New research links dairy to increased risk of cancer

To date, studies have reported contrasting associations of dairy product consumption with certain cancers. These include a positive association with prostate cancer, as well as inverse associations with colorectal and premenopausal breast cancers.

In China, however, cancer rates and dairy consumption levels differ significantly from those of Western populations. Very little cheese and butter are consumed in China, for example, and consumption of milk and yogurt is much lower than that of Western populations.

Additionally, it is well documented that Chinese adults cannot properly metabolize dairy products due to a lack of lactase – a key enzyme for breaking down lactose from milk sugar.

To better understand how the links between dairy products and cancer risk may differ among Chinese people, researchers from Oxford Population Health, Peking University and the Chinese Academy of Medical Sciences in Beijing, published a new large-scale study in BMC Medicine​.

How many dairy products do adults in China consume?

The researchers relied on data collected from around 500,000 adults at the China Kadoorie Biobank, living in ten diverse regions (a mix of rural and urban areas) across China between 2004 and 2008.

Participants were surveyed and re-surveyed throughout the period, to learn about their consumption of major food groups, including dairy products.

The results revealed that, overall, 20.4% of participants reported consuming dairy products (mostly milk) on a regular basis, meaning one day a week or more. The average estimated consumption was 80.8 g per day in this population and almost 40 g per day in all participants.

Eleven percent of the participants consumed dairy products monthly and 69% never consumed any.
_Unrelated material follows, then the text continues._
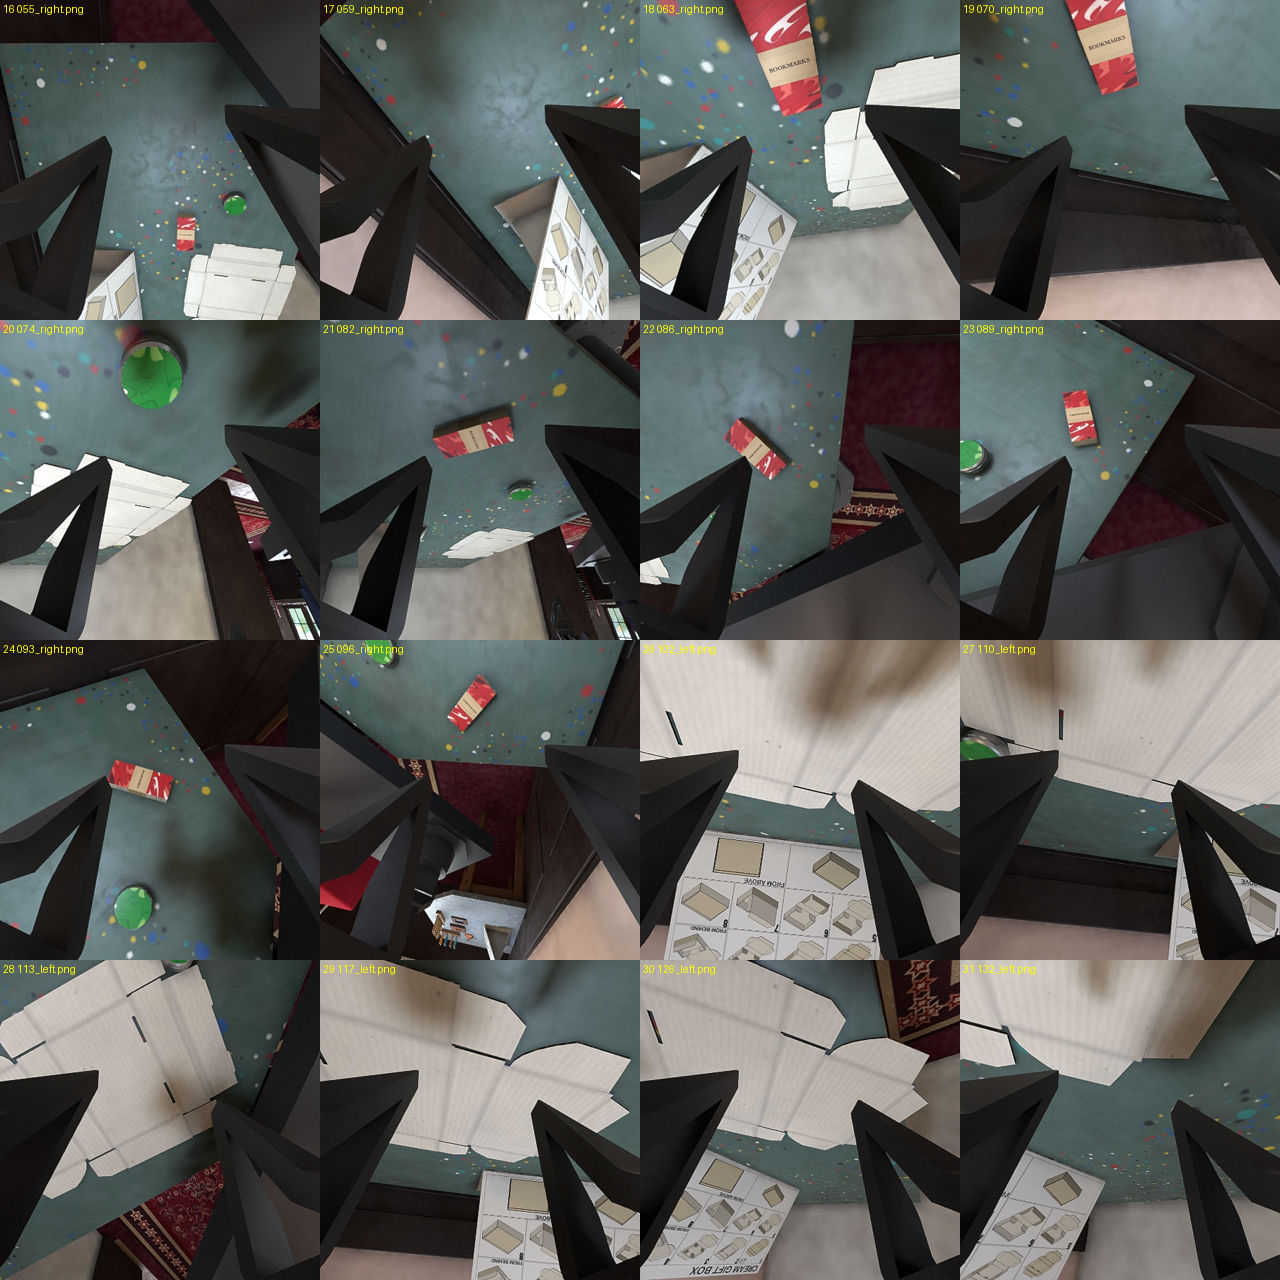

Incident-based follow-up research of cancer cases. Results were adjusted for family history of cancer, education, income, alcohol consumption, smoking, physical activity, soy and fresh fruit consumption, and body mass index.

Overall, 29,277 new cases of cancer were recorded, with regular dairy consumers having significantly higher risks of liver and breast cancer.

For every 50 g of dairy products consumed per day, the risk increases by 12% for liver cancer and 17% for breast cancer.

There was also an increased risk of lymphoma, although this was not considered statistically significant. No significant association was found for any other type of cancer studied.

Linking dairy product consumption to cancer risk

Although the results of these studies do not prove causation, the researchers believe that there are several plausible biological mechanisms that may explain these associations.

It could be, for example, that higher consumption of dairy products increases levels of insulin-like growth factor (IGF-I), which promotes cell proliferation and has been linked to higher risks for several types of cancer.

Another possibility is that the female sex hormones found in cow’s milk, such as estrogen and progesterone, could play a role in the increased risk of breast cancer. And the saturated and trans fatty acids in dairy products could increase the risk of liver cancer.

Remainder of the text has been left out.